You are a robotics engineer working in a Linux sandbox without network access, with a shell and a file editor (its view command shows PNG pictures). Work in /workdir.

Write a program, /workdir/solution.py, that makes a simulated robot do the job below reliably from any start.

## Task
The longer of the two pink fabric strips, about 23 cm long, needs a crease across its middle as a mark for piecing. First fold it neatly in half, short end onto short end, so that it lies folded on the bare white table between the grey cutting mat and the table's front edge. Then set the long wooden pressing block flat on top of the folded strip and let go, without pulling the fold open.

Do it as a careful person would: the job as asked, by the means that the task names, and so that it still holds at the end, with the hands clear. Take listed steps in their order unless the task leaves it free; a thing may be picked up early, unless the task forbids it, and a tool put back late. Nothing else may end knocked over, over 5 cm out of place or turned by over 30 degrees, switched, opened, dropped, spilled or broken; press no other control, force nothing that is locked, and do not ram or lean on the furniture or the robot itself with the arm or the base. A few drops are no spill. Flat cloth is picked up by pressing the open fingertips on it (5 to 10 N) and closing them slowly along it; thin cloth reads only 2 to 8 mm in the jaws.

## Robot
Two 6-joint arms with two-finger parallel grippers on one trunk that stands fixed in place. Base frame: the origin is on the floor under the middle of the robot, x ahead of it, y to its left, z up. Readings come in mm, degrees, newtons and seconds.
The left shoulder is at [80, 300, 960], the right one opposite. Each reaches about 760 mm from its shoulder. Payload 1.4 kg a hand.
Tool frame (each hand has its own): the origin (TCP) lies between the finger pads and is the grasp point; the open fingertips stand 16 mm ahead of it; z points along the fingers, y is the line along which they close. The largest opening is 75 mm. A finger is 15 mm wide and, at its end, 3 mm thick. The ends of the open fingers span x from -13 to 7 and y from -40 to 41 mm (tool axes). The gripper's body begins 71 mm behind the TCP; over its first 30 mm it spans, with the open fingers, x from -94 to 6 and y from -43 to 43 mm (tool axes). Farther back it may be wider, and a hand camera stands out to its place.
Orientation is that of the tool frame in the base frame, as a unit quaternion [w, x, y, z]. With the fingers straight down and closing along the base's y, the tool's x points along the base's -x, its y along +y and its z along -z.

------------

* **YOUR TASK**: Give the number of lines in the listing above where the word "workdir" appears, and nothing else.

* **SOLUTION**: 2